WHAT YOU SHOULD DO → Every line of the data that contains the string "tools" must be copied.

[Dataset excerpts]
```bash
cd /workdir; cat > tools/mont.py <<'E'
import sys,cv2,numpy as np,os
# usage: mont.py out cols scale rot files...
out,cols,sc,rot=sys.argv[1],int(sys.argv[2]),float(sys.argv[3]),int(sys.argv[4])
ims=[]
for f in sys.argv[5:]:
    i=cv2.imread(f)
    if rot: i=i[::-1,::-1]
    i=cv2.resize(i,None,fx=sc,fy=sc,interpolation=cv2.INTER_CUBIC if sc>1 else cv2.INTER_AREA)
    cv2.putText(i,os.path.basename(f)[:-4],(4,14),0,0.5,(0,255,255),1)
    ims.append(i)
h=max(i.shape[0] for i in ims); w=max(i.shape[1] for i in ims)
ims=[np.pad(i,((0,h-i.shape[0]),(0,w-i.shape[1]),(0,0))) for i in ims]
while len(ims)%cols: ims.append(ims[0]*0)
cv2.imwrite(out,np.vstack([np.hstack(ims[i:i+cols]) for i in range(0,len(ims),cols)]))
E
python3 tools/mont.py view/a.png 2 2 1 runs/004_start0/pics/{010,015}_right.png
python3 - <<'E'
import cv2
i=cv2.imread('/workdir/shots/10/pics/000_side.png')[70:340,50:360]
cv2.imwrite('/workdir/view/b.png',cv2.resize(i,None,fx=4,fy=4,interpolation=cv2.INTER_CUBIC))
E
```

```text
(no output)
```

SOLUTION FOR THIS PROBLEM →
cd /workdir; cat > tools/mont.py <<'E'
python3 tools/mont.py view/a.png 2 2 1 runs/004_start0/pics/{010,015}_right.png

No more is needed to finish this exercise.